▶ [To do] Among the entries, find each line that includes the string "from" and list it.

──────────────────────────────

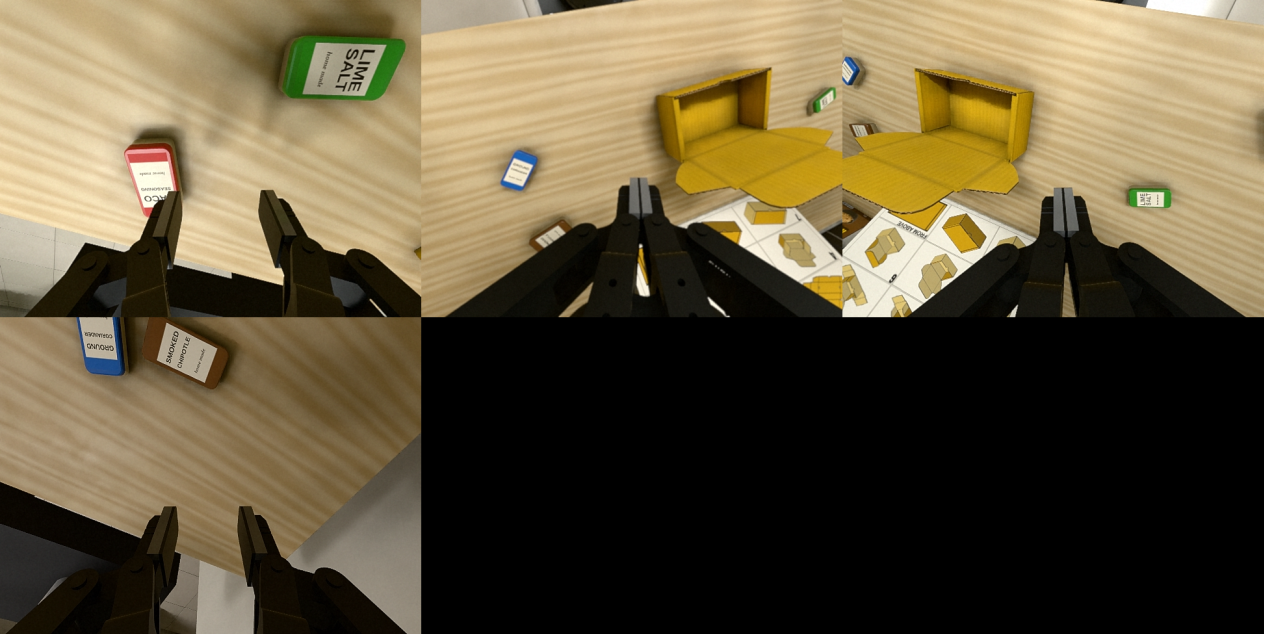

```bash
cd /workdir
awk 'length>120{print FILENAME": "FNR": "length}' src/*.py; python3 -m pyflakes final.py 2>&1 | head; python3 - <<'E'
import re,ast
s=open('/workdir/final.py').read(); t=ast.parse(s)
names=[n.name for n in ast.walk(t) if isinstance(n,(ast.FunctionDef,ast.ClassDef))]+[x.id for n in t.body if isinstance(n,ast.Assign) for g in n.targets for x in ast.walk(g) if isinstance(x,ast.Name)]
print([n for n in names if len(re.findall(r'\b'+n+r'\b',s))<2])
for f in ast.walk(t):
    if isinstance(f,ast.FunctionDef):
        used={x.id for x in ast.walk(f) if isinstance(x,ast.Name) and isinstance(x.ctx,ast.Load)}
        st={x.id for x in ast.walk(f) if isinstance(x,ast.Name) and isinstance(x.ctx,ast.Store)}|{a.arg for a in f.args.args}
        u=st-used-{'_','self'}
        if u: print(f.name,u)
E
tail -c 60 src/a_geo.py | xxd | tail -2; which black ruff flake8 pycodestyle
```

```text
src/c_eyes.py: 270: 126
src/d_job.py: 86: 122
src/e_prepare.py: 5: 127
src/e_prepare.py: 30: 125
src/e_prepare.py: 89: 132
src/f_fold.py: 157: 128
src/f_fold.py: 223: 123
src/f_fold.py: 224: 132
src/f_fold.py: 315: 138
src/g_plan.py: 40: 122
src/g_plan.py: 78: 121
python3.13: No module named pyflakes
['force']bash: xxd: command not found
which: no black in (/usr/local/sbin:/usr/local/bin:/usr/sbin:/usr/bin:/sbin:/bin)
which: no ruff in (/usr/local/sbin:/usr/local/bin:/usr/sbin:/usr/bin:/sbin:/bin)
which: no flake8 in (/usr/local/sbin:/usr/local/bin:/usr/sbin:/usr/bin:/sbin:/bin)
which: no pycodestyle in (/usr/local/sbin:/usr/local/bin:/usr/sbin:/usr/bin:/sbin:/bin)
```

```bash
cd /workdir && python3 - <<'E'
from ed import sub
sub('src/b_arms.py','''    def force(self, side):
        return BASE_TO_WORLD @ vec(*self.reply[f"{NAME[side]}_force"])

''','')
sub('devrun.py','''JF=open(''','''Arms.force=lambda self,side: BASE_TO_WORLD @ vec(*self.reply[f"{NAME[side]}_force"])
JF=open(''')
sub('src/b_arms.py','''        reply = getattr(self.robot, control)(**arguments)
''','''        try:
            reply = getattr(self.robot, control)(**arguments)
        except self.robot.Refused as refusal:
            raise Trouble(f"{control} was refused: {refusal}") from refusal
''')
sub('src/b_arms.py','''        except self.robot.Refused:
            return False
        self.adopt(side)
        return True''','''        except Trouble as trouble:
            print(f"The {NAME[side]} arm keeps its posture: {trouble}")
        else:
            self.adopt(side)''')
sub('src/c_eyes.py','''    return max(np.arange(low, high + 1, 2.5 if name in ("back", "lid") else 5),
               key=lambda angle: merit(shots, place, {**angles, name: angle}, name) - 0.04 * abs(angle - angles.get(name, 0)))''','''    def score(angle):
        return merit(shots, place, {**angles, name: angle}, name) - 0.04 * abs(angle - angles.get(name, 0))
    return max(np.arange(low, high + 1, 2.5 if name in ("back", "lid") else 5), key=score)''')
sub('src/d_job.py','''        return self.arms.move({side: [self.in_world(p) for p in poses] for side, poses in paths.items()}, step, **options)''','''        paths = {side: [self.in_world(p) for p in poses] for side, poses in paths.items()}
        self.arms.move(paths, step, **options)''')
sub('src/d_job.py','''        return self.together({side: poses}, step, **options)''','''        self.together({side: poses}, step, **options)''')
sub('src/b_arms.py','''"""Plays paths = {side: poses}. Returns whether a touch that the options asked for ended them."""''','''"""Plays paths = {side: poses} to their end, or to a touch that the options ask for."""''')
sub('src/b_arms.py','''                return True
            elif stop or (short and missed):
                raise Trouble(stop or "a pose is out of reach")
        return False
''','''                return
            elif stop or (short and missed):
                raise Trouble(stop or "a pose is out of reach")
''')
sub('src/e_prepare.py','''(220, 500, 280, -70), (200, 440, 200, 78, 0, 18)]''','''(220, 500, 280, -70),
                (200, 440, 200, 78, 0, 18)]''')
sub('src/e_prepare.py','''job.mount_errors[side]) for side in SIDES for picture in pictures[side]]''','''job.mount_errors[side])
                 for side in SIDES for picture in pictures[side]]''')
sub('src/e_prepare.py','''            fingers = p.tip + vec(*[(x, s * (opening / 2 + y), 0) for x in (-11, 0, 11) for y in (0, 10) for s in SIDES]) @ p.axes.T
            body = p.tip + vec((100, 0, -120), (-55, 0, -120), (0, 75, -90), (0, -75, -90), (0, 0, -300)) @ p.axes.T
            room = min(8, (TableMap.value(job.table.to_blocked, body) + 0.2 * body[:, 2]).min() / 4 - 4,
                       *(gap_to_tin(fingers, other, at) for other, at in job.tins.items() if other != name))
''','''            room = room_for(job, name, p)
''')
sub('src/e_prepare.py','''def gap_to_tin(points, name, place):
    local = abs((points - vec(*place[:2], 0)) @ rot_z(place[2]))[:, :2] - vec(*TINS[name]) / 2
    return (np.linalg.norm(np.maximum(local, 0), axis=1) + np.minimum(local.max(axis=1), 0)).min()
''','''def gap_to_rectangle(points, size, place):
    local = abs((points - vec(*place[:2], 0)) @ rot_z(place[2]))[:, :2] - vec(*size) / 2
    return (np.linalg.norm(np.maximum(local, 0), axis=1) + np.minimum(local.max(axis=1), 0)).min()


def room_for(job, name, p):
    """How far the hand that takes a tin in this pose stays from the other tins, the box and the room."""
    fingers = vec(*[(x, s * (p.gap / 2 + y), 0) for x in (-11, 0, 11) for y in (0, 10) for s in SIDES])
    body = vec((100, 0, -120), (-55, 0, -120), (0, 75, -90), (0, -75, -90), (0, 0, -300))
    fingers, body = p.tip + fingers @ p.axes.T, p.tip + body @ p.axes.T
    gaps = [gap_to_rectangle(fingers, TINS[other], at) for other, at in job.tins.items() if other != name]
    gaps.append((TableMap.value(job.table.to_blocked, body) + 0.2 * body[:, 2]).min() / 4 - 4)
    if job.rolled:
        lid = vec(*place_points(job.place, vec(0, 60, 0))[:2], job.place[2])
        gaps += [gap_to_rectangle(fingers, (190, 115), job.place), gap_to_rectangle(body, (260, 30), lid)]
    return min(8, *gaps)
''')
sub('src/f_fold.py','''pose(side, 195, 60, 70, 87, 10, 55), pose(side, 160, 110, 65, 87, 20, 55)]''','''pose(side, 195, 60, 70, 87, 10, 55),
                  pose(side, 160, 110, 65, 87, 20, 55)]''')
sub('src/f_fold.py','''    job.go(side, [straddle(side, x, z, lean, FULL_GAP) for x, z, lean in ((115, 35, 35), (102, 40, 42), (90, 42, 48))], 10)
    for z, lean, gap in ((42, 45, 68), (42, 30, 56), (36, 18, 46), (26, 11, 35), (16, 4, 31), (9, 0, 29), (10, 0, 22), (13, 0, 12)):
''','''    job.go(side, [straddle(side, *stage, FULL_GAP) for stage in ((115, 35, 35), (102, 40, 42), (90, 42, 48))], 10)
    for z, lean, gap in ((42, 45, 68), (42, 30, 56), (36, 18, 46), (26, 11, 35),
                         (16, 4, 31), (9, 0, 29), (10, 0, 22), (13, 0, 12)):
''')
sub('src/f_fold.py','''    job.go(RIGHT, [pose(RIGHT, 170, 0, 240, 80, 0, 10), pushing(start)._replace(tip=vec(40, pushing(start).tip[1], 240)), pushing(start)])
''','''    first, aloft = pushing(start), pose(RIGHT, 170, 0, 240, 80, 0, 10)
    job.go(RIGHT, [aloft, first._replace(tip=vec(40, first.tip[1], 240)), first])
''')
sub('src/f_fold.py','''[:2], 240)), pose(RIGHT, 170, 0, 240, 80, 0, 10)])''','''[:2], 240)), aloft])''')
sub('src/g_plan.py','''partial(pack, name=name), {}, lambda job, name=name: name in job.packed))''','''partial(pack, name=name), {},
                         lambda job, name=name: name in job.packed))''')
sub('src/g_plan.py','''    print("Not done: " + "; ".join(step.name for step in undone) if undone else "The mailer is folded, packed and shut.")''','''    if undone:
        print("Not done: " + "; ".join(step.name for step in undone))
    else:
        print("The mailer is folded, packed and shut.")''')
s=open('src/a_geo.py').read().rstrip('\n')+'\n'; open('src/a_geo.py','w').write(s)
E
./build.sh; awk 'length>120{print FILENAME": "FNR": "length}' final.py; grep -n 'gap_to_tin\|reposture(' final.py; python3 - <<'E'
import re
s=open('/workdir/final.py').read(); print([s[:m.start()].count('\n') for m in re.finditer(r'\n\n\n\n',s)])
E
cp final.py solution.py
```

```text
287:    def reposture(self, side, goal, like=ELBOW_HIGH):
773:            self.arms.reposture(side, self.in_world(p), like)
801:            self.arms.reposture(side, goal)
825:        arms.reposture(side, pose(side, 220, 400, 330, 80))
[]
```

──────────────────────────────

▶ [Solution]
from ed import sub
            raise Trouble(f"{control} was refused: {refusal}") from refusal
    """How far the hand that takes a tin in this pose stays from the other tins, the box and the room."""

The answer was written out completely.